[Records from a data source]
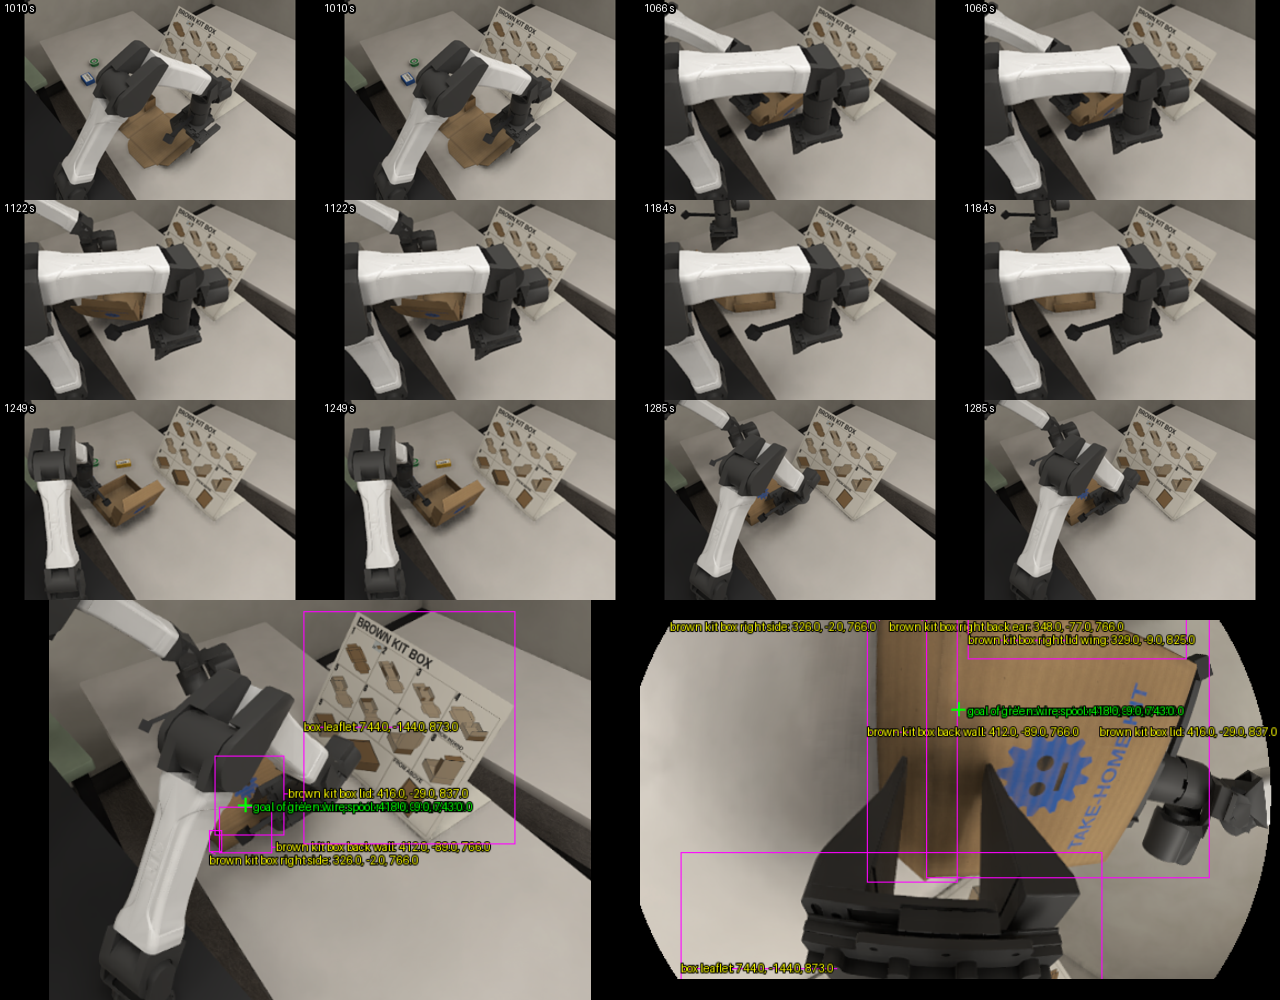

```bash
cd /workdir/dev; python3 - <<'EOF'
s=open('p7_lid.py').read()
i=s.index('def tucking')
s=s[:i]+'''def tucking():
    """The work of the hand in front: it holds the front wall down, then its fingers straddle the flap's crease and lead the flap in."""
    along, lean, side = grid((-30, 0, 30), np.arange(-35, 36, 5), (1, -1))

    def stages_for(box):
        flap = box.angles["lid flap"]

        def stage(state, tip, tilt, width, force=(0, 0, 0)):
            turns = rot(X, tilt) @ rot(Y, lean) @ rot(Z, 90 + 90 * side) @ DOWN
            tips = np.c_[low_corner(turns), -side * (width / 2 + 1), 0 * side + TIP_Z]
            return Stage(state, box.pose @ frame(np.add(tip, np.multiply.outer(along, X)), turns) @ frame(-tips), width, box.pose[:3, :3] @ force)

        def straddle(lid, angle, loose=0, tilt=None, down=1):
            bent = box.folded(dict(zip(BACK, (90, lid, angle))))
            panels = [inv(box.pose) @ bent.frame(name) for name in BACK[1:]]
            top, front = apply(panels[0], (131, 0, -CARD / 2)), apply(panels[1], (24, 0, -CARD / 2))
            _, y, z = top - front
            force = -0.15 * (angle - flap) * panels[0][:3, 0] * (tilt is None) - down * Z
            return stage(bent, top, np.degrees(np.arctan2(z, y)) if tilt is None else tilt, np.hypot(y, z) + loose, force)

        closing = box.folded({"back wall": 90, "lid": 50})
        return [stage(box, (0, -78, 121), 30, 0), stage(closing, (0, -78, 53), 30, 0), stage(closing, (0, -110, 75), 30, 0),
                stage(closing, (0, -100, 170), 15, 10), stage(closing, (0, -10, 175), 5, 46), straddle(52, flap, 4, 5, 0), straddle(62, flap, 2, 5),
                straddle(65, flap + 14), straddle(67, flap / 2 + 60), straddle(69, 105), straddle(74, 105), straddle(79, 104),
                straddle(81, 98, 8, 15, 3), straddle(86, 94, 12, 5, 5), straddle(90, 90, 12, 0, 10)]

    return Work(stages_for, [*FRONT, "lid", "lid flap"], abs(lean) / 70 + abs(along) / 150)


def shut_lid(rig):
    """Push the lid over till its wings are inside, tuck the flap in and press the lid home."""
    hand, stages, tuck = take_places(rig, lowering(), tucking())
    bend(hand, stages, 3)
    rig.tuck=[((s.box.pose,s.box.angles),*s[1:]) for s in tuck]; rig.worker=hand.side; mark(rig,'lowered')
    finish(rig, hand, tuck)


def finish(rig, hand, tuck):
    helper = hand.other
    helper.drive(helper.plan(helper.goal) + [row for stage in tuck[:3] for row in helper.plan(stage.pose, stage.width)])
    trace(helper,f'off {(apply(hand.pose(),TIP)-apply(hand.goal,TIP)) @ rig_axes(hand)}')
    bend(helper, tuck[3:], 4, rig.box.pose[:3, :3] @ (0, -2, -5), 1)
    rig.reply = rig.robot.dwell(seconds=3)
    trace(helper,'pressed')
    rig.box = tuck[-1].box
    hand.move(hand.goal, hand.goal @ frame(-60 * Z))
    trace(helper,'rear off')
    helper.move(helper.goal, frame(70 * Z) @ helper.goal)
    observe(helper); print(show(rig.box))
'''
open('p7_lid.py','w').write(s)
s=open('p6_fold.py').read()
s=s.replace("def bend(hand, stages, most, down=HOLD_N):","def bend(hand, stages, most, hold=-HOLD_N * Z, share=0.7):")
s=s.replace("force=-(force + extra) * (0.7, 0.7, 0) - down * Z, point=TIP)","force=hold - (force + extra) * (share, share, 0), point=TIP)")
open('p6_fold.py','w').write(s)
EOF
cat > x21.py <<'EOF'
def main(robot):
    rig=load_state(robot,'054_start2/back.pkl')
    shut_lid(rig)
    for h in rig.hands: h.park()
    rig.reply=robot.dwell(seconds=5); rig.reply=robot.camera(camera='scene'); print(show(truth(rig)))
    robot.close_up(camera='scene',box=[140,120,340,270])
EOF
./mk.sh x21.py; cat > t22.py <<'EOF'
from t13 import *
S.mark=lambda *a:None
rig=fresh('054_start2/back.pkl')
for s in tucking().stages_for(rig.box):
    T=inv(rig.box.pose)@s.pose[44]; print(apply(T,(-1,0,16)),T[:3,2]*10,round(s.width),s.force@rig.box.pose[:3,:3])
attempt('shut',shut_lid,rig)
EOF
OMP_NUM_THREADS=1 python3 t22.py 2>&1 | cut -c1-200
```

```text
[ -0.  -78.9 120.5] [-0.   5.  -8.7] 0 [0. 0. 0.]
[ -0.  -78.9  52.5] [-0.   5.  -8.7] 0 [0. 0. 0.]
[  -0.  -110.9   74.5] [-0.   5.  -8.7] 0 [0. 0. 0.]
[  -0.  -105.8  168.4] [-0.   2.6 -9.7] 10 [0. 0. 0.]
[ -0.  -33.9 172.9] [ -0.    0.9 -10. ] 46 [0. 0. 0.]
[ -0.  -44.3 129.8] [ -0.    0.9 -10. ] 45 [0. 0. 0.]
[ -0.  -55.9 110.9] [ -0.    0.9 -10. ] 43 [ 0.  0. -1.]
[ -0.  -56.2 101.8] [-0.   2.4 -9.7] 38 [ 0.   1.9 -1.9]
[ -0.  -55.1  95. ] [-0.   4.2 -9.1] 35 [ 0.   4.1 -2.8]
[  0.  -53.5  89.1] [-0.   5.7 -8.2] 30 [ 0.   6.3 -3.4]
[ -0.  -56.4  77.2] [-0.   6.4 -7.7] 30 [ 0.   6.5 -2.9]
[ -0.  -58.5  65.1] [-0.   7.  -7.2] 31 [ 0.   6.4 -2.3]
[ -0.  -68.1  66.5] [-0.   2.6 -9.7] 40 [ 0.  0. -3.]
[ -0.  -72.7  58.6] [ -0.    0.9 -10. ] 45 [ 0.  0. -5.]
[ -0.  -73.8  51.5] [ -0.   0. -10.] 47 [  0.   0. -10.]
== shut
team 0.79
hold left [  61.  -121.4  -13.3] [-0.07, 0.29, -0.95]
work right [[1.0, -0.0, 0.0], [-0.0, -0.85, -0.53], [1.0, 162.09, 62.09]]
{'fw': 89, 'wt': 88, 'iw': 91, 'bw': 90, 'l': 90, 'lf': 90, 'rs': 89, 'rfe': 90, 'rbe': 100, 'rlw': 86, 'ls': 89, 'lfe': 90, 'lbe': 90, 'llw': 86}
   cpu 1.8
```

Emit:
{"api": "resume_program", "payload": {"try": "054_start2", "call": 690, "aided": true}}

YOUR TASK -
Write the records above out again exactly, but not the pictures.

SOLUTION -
```bash
cd /workdir/dev; python3 - <<'EOF'
s=open('p7_lid.py').read()
i=s.index('def tucking')
s=s[:i]+'''def tucking():
    """The work of the hand in front: it holds the front wall down, then its fingers straddle the flap's crease and lead the flap in."""
    along, lean, side = grid((-30, 0, 30), np.arange(-35, 36, 5), (1, -1))

    def stages_for(box):
        flap = box.angles["lid flap"]

        def stage(state, tip, tilt, width, force=(0, 0, 0)):
            turns = rot(X, tilt) @ rot(Y, lean) @ rot(Z, 90 + 90 * side) @ DOWN
            tips = np.c_[low_corner(turns), -side * (width / 2 + 1), 0 * side + TIP_Z]
            return Stage(state, box.pose @ frame(np.add(tip, np.multiply.outer(along, X)), turns) @ frame(-tips), width, box.pose[:3, :3] @ force)

        def straddle(lid, angle, loose=0, tilt=None, down=1):
            bent = box.folded(dict(zip(BACK, (90, lid, angle))))
            panels = [inv(box.pose) @ bent.frame(name) for name in BACK[1:]]
            top, front = apply(panels[0], (131, 0, -CARD / 2)), apply(panels[1], (24, 0, -CARD / 2))
            _, y, z = top - front
            force = -0.15 * (angle - flap) * panels[0][:3, 0] * (tilt is None) - down * Z
            return stage(bent, top, np.degrees(np.arctan2(z, y)) if tilt is None else tilt, np.hypot(y, z) + loose, force)

        closing = box.folded({"back wall": 90, "lid": 50})
        return [stage(box, (0, -78, 121), 30, 0), stage(closing, (0, -78, 53), 30, 0), stage(closing, (0, -110, 75), 30, 0),
                stage(closing, (0, -100, 170), 15, 10), stage(closing, (0, -10, 175), 5, 46), straddle(52, flap, 4, 5, 0), straddle(62, flap, 2, 5),
                straddle(65, flap + 14), straddle(67, flap / 2 + 60), straddle(69, 105), straddle(74, 105), straddle(79, 104),
                straddle(81, 98, 8, 15, 3), straddle(86, 94, 12, 5, 5), straddle(90, 90, 12, 0, 10)]

    return Work(stages_for, [*FRONT, "lid", "lid flap"], abs(lean) / 70 + abs(along) / 150)


def shut_lid(rig):
    """Push the lid over till its wings are inside, tuck the flap in and press the lid home."""
    hand, stages, tuck = take_places(rig, lowering(), tucking())
    bend(hand, stages, 3)
    rig.tuck=[((s.box.pose,s.box.angles),*s[1:]) for s in tuck]; rig.worker=hand.side; mark(rig,'lowered')
    finish(rig, hand, tuck)


def finish(rig, hand, tuck):
    helper = hand.other
    helper.drive(helper.plan(helper.goal) + [row for stage in tuck[:3] for row in helper.plan(stage.pose, stage.width)])
    trace(helper,f'off {(apply(hand.pose(),TIP)-apply(hand.goal,TIP)) @ rig_axes(hand)}')
    bend(helper, tuck[3:], 4, rig.box.pose[:3, :3] @ (0, -2, -5), 1)
    rig.reply = rig.robot.dwell(seconds=3)
    trace(helper,'pressed')
    rig.box = tuck[-1].box
    hand.move(hand.goal, hand.goal @ frame(-60 * Z))
    trace(helper,'rear off')
    helper.move(helper.goal, frame(70 * Z) @ helper.goal)
    observe(helper); print(show(rig.box))
'''
open('p7_lid.py','w').write(s)
s=open('p6_fold.py').read()
s=s.replace("def bend(hand, stages, most, down=HOLD_N):","def bend(hand, stages, most, hold=-HOLD_N * Z, share=0.7):")
s=s.replace("force=-(force + extra) * (0.7, 0.7, 0) - down * Z, point=TIP)","force=hold - (force + extra) * (share, share, 0), point=TIP)")
open('p6_fold.py','w').write(s)
EOF
cat > x21.py <<'EOF'
def main(robot):
    rig=load_state(robot,'054_start2/back.pkl')
    shut_lid(rig)
    for h in rig.hands: h.park()
    rig.reply=robot.dwell(seconds=5); rig.reply=robot.camera(camera='scene'); print(show(truth(rig)))
    robot.close_up(camera='scene',box=[140,120,340,270])
EOF
./mk.sh x21.py; cat > t22.py <<'EOF'
from t13 import *
S.mark=lambda *a:None
rig=fresh('054_start2/back.pkl')
for s in tucking().stages_for(rig.box):
    T=inv(rig.box.pose)@s.pose[44]; print(apply(T,(-1,0,16)),T[:3,2]*10,round(s.width),s.force@rig.box.pose[:3,:3])
attempt('shut',shut_lid,rig)
EOF
OMP_NUM_THREADS=1 python3 t22.py 2>&1 | cut -c1-200
```

```text
[ -0.  -78.9 120.5] [-0.   5.  -8.7] 0 [0. 0. 0.]
[ -0.  -78.9  52.5] [-0.   5.  -8.7] 0 [0. 0. 0.]
[  -0.  -110.9   74.5] [-0.   5.  -8.7] 0 [0. 0. 0.]
[  -0.  -105.8  168.4] [-0.   2.6 -9.7] 10 [0. 0. 0.]
[ -0.  -33.9 172.9] [ -0.    0.9 -10. ] 46 [0. 0. 0.]
[ -0.  -44.3 129.8] [ -0.    0.9 -10. ] 45 [0. 0. 0.]
[ -0.  -55.9 110.9] [ -0.    0.9 -10. ] 43 [ 0.  0. -1.]
[ -0.  -56.2 101.8] [-0.   2.4 -9.7] 38 [ 0.   1.9 -1.9]
[ -0.  -55.1  95. ] [-0.   4.2 -9.1] 35 [ 0.   4.1 -2.8]
[  0.  -53.5  89.1] [-0.   5.7 -8.2] 30 [ 0.   6.3 -3.4]
[ -0.  -56.4  77.2] [-0.   6.4 -7.7] 30 [ 0.   6.5 -2.9]
[ -0.  -58.5  65.1] [-0.   7.  -7.2] 31 [ 0.   6.4 -2.3]
[ -0.  -68.1  66.5] [-0.   2.6 -9.7] 40 [ 0.  0. -3.]
[ -0.  -72.7  58.6] [ -0.    0.9 -10. ] 45 [ 0.  0. -5.]
[ -0.  -73.8  51.5] [ -0.   0. -10.] 47 [  0.   0. -10.]
== shut
team 0.79
hold left [  61.  -121.4  -13.3] [-0.07, 0.29, -0.95]
work right [[1.0, -0.0, 0.0], [-0.0, -0.85, -0.53], [1.0, 162.09, 62.09]]
{'fw': 89, 'wt': 88, 'iw': 91, 'bw': 90, 'l': 90, 'lf': 90, 'rs': 89, 'rfe': 90, 'rbe': 100, 'rlw': 86, 'ls': 89, 'lfe': 90, 'lbe': 90, 'llw': 86}
   cpu 1.8
```

Emit:
{"api": "resume_program", "payload": {"try": "054_start2", "call": 690, "aided": true}}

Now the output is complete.